Украина, Крым, Кубань… Эти изобильные земли цвели и плодоносили даже в Гражданскую войну. И, вот, через два года большевистской власти Царь-Голод собирал здесь, равно как и по всей остальной России, страшную жатву. Люди вымирают целыми деревнями. Дороги завалены мертвецами, которых некому похоронить. Случаи людоедства становятся повсеместны. Но, несмотря на это, население удушается налогами, среди которых выделяется «голодный налог». Бессовестные «Известия» поясняют: «помощь голодающим есть не что иное, как самопомощь». На самом деле, налоги и пожертвования, поступающие со всего мира, идут, большой частью, отнюдь не голодающим. За счёт них живёт и процветает Коминтерн, на нужды которого будут употреблены, в частности, многие сокровища российских музеев.

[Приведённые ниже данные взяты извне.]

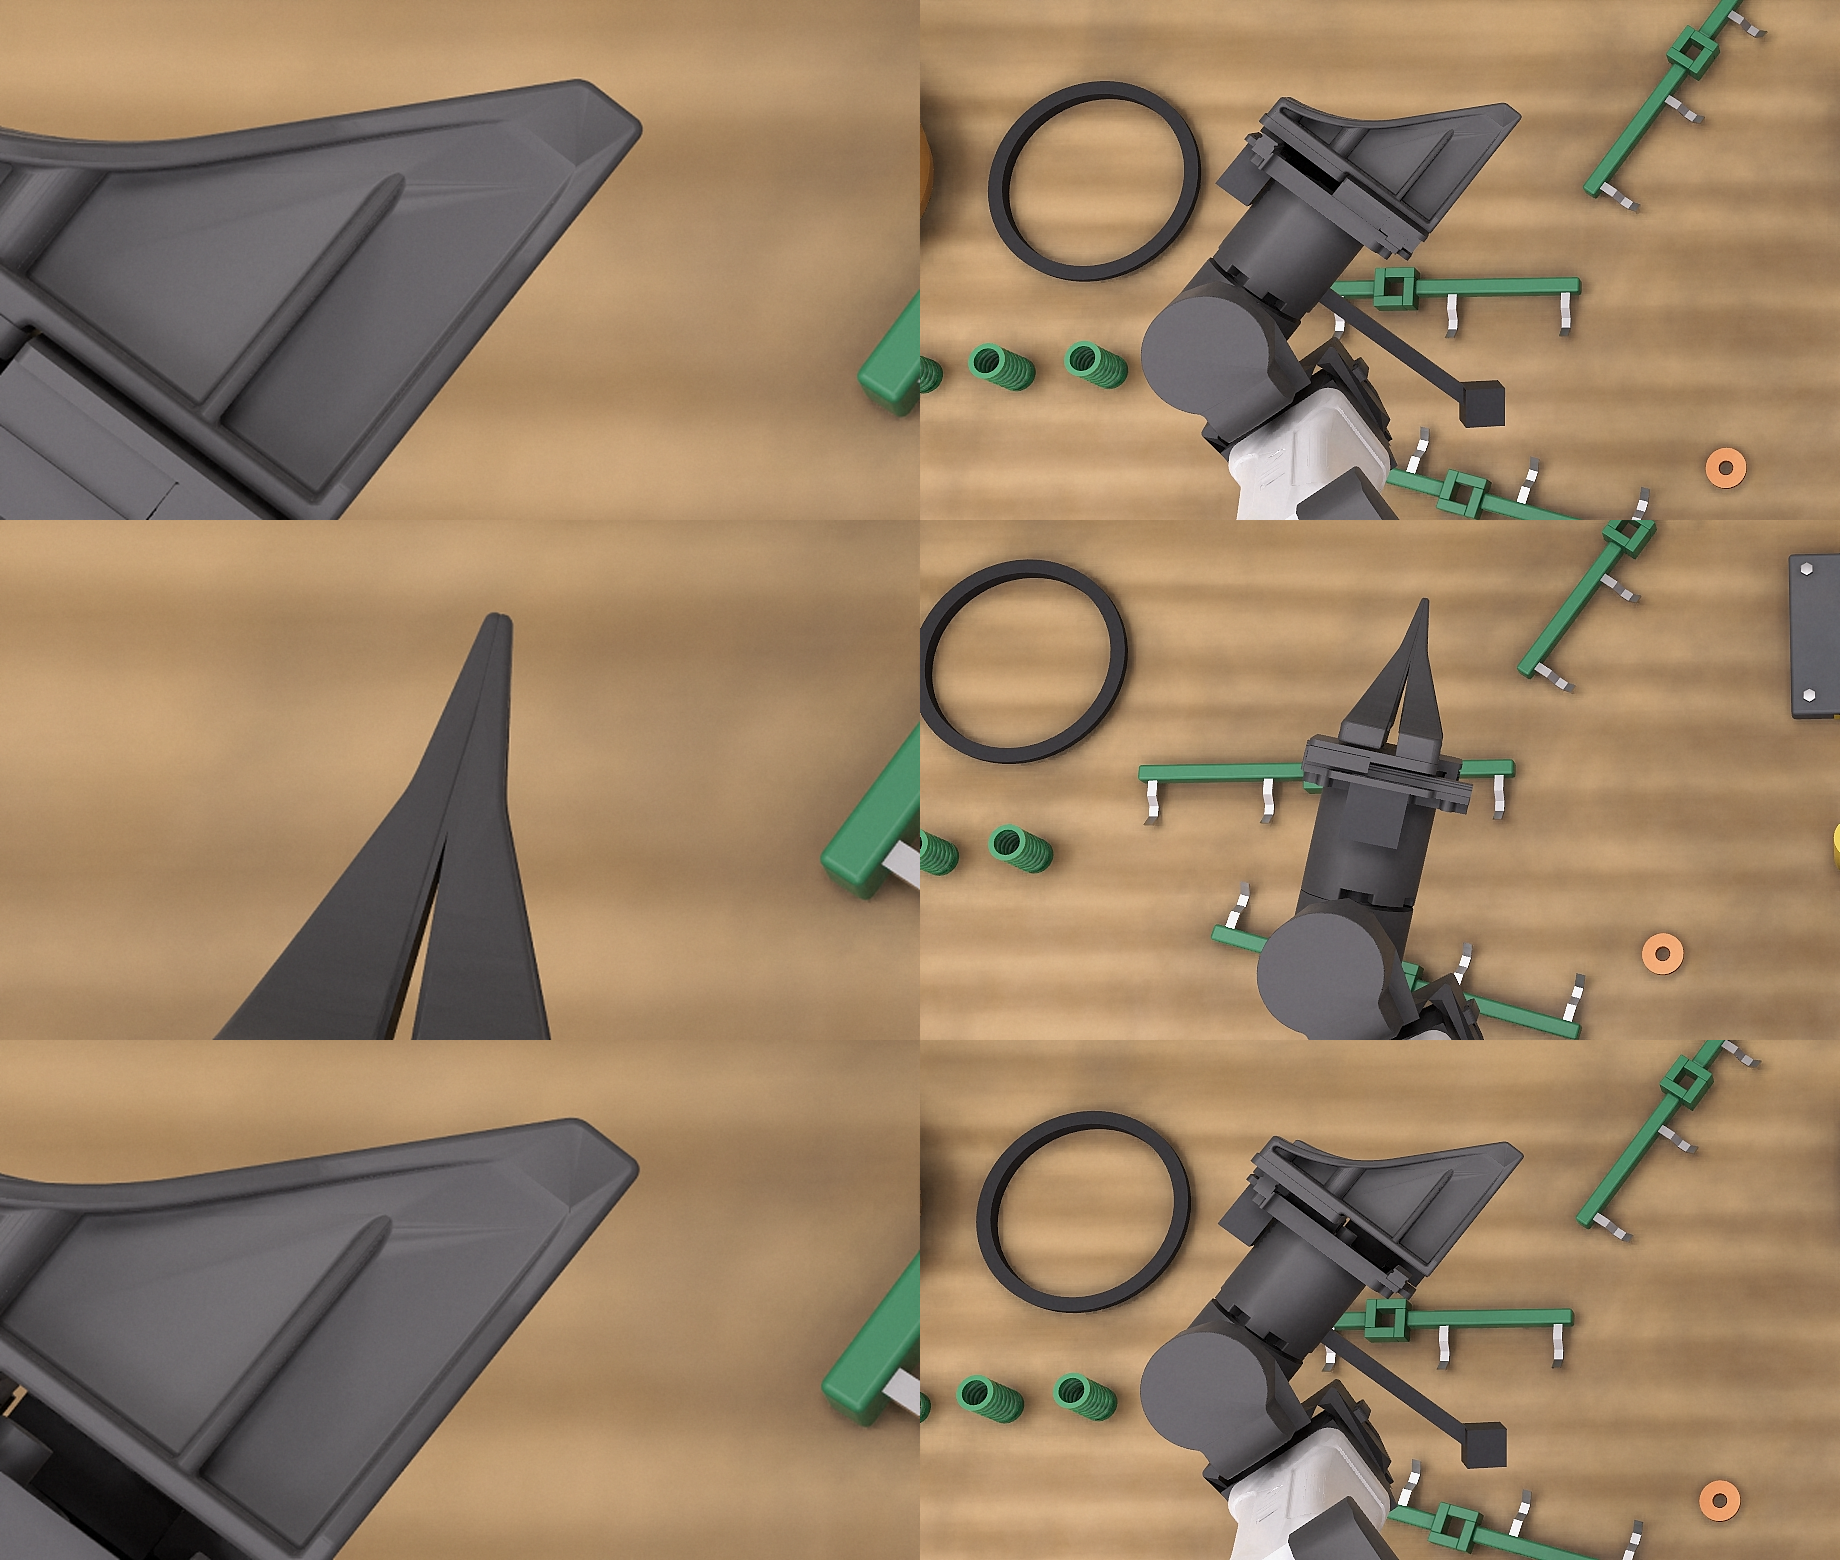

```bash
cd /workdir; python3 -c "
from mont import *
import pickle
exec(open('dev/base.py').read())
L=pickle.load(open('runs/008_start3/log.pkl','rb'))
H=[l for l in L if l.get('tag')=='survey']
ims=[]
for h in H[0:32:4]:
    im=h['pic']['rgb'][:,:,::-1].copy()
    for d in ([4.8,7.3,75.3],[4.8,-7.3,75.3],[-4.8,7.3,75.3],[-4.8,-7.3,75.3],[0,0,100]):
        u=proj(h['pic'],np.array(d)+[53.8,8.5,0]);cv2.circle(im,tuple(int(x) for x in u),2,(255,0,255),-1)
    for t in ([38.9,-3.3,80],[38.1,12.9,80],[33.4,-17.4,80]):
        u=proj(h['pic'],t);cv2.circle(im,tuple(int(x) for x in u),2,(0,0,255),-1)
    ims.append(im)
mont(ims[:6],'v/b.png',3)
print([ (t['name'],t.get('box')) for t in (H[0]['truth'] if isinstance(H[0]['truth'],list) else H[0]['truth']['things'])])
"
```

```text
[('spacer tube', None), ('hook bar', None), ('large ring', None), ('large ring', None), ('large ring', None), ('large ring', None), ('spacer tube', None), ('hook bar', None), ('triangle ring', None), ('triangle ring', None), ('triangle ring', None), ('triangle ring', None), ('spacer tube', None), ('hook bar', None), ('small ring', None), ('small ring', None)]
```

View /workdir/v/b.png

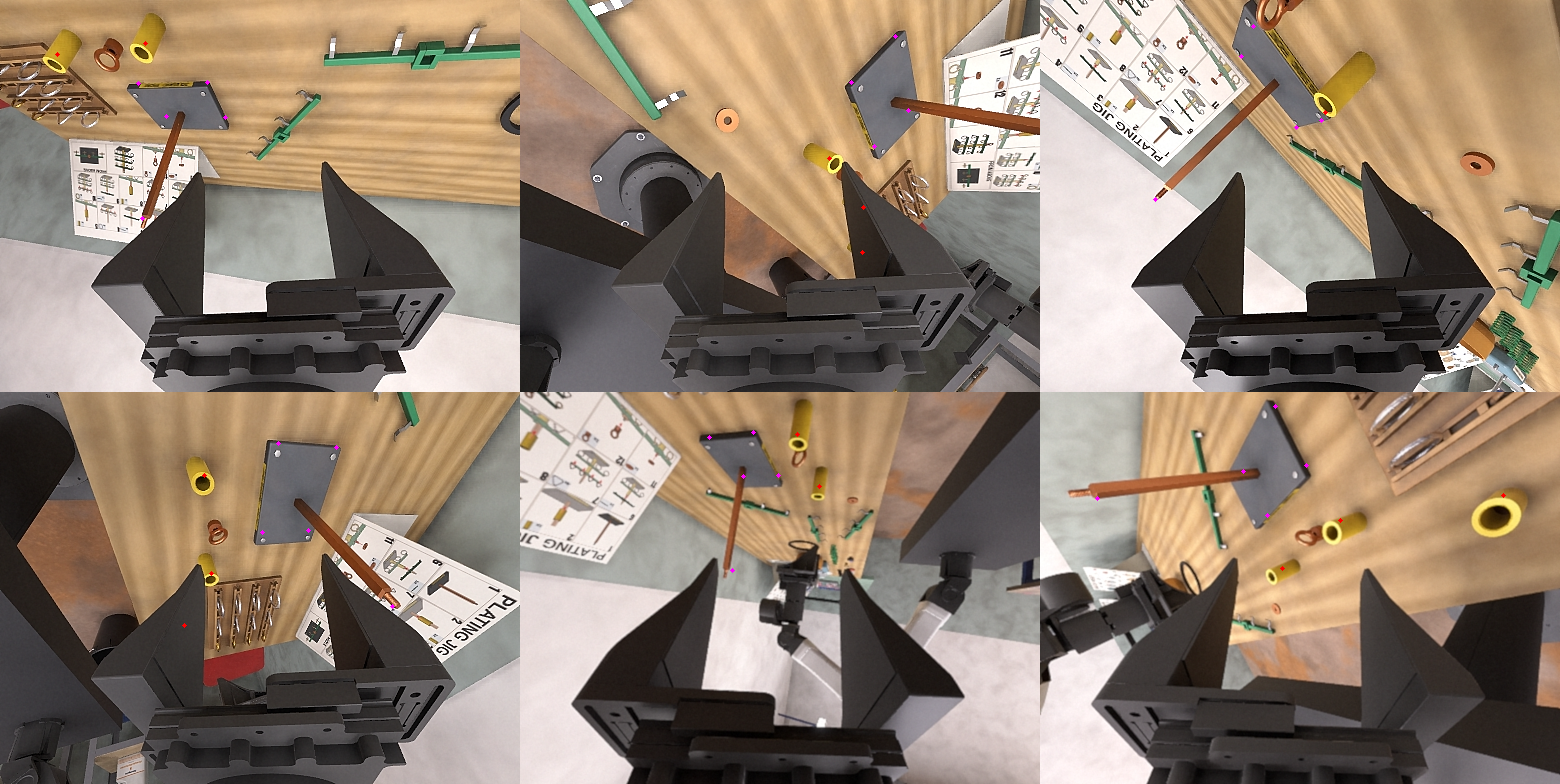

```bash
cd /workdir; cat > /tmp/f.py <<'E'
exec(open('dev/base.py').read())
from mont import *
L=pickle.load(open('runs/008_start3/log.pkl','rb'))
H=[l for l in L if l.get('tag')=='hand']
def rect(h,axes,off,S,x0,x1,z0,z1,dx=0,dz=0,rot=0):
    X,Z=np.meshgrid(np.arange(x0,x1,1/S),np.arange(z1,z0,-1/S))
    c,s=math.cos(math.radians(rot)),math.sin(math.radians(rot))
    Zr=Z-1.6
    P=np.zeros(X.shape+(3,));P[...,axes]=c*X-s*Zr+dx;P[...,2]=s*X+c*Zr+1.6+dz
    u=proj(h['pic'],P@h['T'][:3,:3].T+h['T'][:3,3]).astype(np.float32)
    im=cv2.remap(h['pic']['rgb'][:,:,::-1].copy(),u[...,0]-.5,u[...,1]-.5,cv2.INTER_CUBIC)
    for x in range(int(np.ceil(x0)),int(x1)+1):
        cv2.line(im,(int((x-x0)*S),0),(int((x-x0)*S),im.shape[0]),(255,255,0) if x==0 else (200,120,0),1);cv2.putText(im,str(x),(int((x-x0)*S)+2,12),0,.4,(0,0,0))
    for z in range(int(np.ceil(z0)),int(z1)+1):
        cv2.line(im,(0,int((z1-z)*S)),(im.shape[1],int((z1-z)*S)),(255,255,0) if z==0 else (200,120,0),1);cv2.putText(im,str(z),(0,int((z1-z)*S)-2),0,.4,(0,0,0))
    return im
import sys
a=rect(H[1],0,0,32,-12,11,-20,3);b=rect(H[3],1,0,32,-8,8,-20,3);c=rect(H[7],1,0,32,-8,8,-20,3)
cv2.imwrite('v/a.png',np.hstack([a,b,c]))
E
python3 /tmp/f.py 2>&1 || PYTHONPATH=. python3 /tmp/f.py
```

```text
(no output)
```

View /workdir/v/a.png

Церковь, следуя призыву Патриарха, всеми силами старается помочь голодающим, жертвуя собранные за века ценности. Но власти подобная добровольная жертва не нужна. Она поднимает престиж церкви и мешает расправе с ней. Поэтому через считанные дни после воззвания Патриарха выходит постановление о принудительном изъятии церковных ценностей. Данное постановление имело целью спровоцировать верующих на выступление против власти. Поэтому и изымали посланные разорители не только неосвящённые предметы, которые Церковь и без того отдавала сама, но и освящённые, использование которых не для богослужебных целей строго воспрещено канонами, как святотатство.
Провокация удалась. Кое-где вспыхивают волнения. Правда, обходится без серьёзных столкновений. Самое громкое происходит в Шуе. Там в стычке с конной милицией и солдатами убиты четверо прихожан, защищавших свой храм. Это-то по меркам тех лет заурядное происшествие и вызвает ликование Ленина, вылившееся в его известном письме Молотову, в котором «самый гуманный человек» формулирует задачу: «Сейчас победа над реакционным духовенством обеспечена нам полностью. Кроме того, главной части наших заграничных противников среди русских эмигрантов за границей, т.е. эсерам и милюковцам, борьба против нас будет затруднена, если мы, именно в данный момент, именно в связи с голодом, проведём с максимальной быстротой и беспощадностью подавление реакционного духовенства. (…) На съезде партии устроить секретное совещание всех или почти всех делегатов по этому вопросу совместно с главными работниками ГПУ, НКЮ и Ревтрибунала. На этом совещании провести секретное решение съезда о том, что изъятие ценностей, в особенности самых богатых лавр, монастырей и церквей, должно быть проведено с беспощадной решительностью, безусловно ни перед чем не останавливаясь и в самый кратчайший срок. Чем больше число представителей реакционного духовенства и реакционной буржуазии удастся нам по этому поводу расстрелять, тем лучше. Надо именно теперь проучить эту публику так, чтобы на несколько десятков лет ни о каком сопротивлении они не смели и думать».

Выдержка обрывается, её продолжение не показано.